Barrow, Rahard, Co. Limerick

In a patch of wet pasture in County Limerick, a low circular platform sits quietly in a field, its edges barely distinguishable from the surrounding ground.

It rises only about thirty centimetres at its highest point and measures roughly fourteen metres across, the kind of feature that most walkers would pass without a second glance. Yet this modest mound is a barrow, a prehistoric burial monument, and its shallow encircling ditch and outer bank preserve a form that has persisted in this landscape for thousands of years.
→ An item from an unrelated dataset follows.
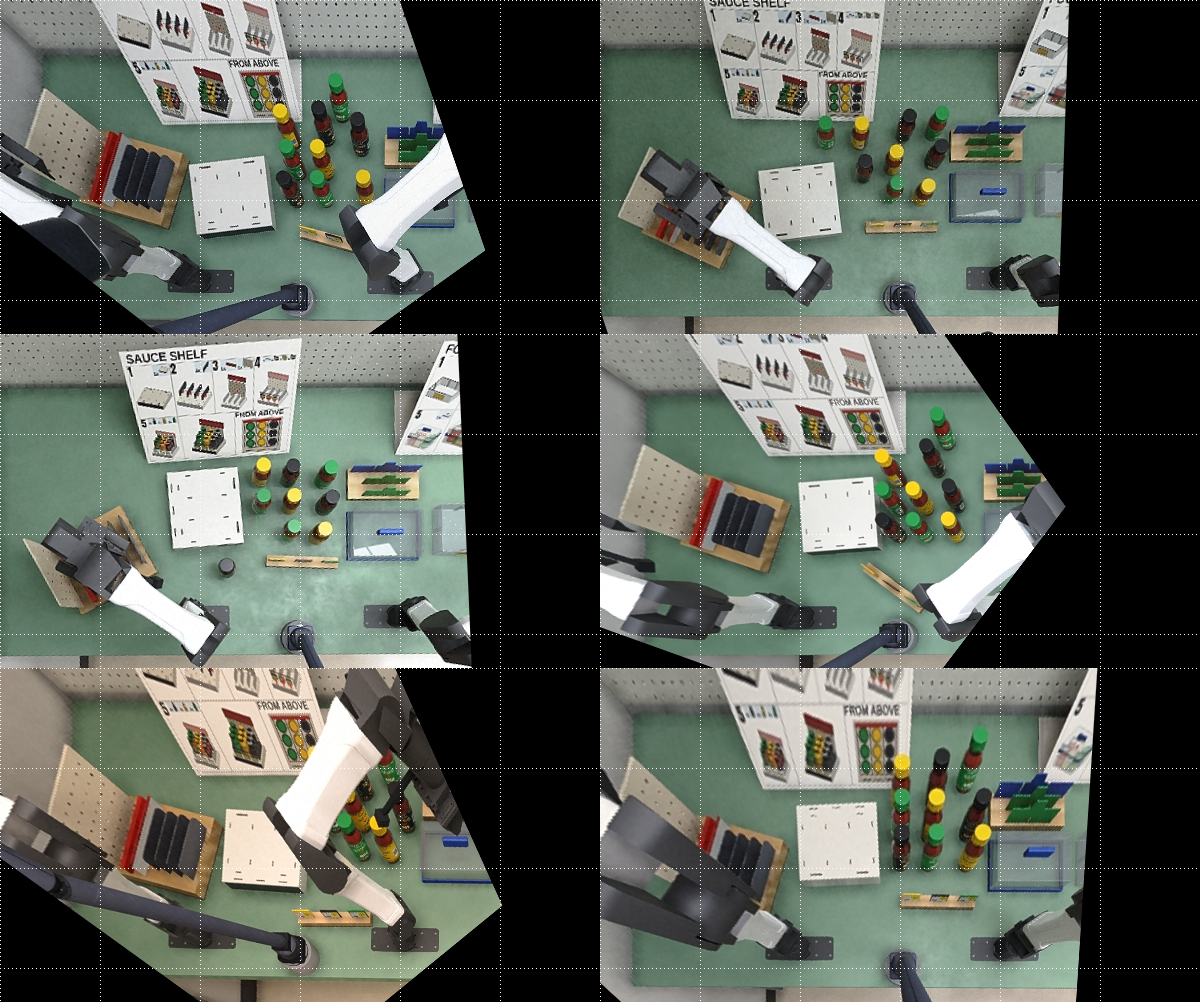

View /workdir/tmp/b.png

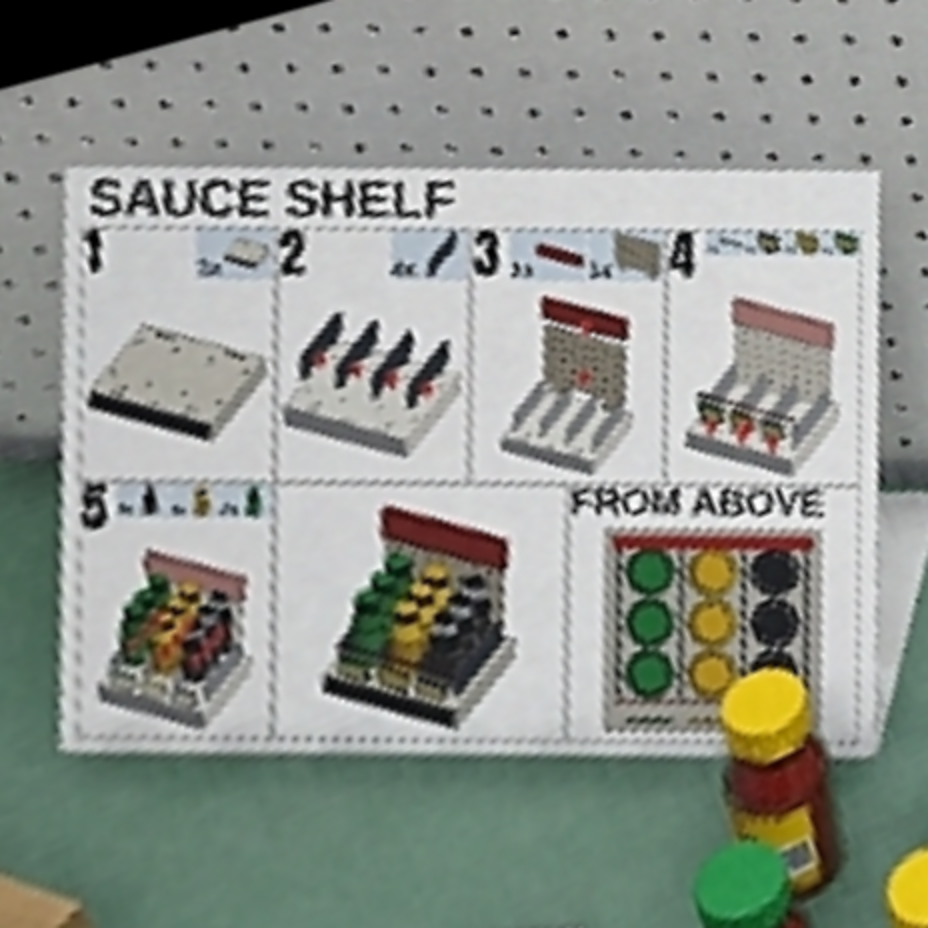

The site sits in the townland of Rahard, just ten metres south of a stream and field boundary that separates it from the neighbouring townland of Newtown, with a second barrow recorded some fifty metres to the southeast. It appears on the Ordnance Survey Ireland 25-inch map as a raised circular area defined by a scarp, a term referring to a short, steep slope formed where ground has been cut or has eroded away. A note compiled by O'Dwyer between 1960 and 1964 described it as a platform sixty feet in diameter and one foot high, encircled by a shallow ditch two feet wide. When the Archaeological Survey of Ireland revisited the site in 2007, their measurements confirmed much the same picture: a circular raised area about fourteen metres in diameter, with a bank surviving to a width of nearly eleven metres on the southeastern to western side, reduced to a scarp elsewhere, and an outer fosse, or ditch, about four and a half metres wide and just fifteen centimetres deep, only clearly visible from the south and southwest. The outline of the monument has since appeared as a cropmark in aerial imagery, including Ordnance Survey orthophotos taken between 2005 and 2012 and a Google Earth image from November 2018, the differential growth of crops above the buried ditch revealing the circle from the air even when it is nearly invisible on foot.

The site sits in working agricultural land, so access would require landowner permission. The wet, low-lying pasture means the ground can be soft underfoot, particularly in winter and early spring, and the monument's subtle topography is easier to read in low, raking light, when the slight rise of the platform and the faint depression of the fosse cast shadows that make the circular form legible. At ground level, the bank and scarp are the main things to look for; the outer ditch is most apparent when approaching from the south or southwest.